Женщина подошла поближе и взяла со стола какой-то бланк. Ганс сердито спросил, что она делает, и почувствовал, как ее бедро прижалось к его плечу. Обычно при случайном соприкосновении люди поспешно отстраняются друг от друга с многословными извинениями, чтобы их оплошность не была истолкована превратно. Валерия не отступила ни на дюйм, а лишь крепче прижалась к его плечу, словно животное к столбу.
В ответ на его грубый вопрос она улыбнулась, слегка опустила ресницы, словно шторы над заманчивой лавкой, и снова принялась говорить бесконечно, рассудительно, надувая губы. Ганс стал защищаться от нее тоже словами, набором случайных, нерешительных фраз. Зная, что женщина не поймет, он говорил, что приходило в голову, и легонько, ритмично постукивал для убедительности карандашом по столу. Он не думал ни о смысле, ни о грамматике, потому что ощутил мягкую теплоту этого бедра и осознал, что тоже не отстранился. Поднял взгляд и увидел в лице женщины веселое торжество. Откашлялся. Она положила ему на стол потускневшие фотографии. Красивый мужчина с безжалостными глазами преступника, словно бы снявшийся для документа. Она, сидящая, прикрывая рукой глаза от солнца и скрестив лодыжки, на качелях, из черт лица видны только губы с просунутым между ними кончиком языка и идущая от их уголка косая морщинка. Она в полосатом купальном костюме с пуританской юбочкой, но мокром и непристойно облегающем тело, внизу в лучах предвечернего солнца видны морские суда, отбрасывающие длинные тени. Она с тем мужчиной, оба в купальных костюмах, его костюм с вырезами на боках по моде тридцатых годов оттопыривается в паху. С какой целью она показывает эти фотографии? Хочет похвастаться, что знавала лучшие времена?

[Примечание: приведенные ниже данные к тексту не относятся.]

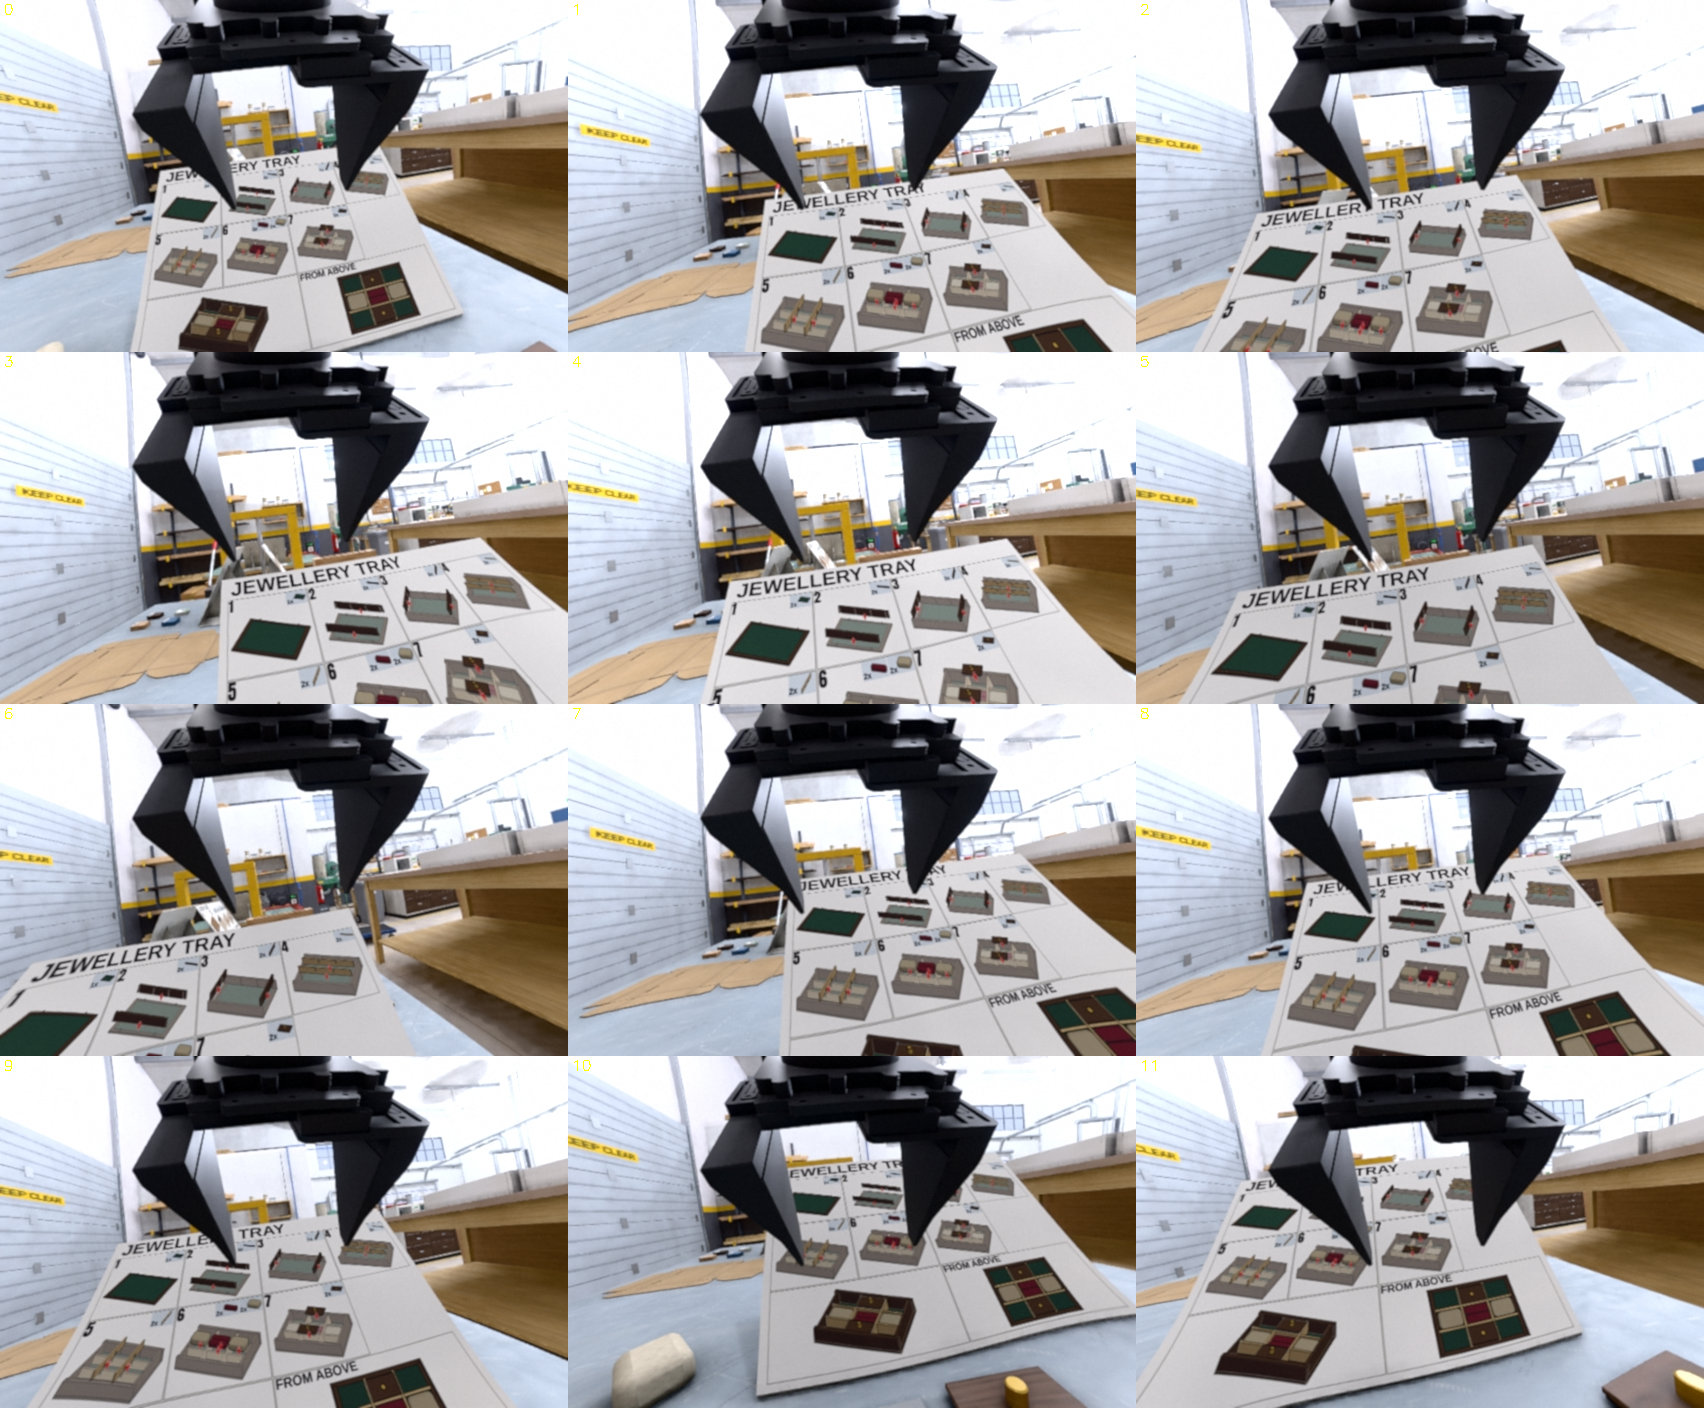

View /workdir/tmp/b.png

Женщина снова взяла бланк и жестом показала, будто пишет. Ганс сказал ей, что никакие бланки нельзя заполнять без предварительного заявления о приеме, и должен пройти определенный период на проверку - он сам толком не понимал, что говорит и зачем, пытался выиграть время, выиграть невесть что. Бедро, прижавшееся к его руке, пульсировало, то самое бедро, что и на фотографии, бедро, которое, придя в движение, затрясется по-африкански. Она взяла фотографии и приложила их к бланку. А это что еще? Просит о какой-то уступке от имени кого-то другого?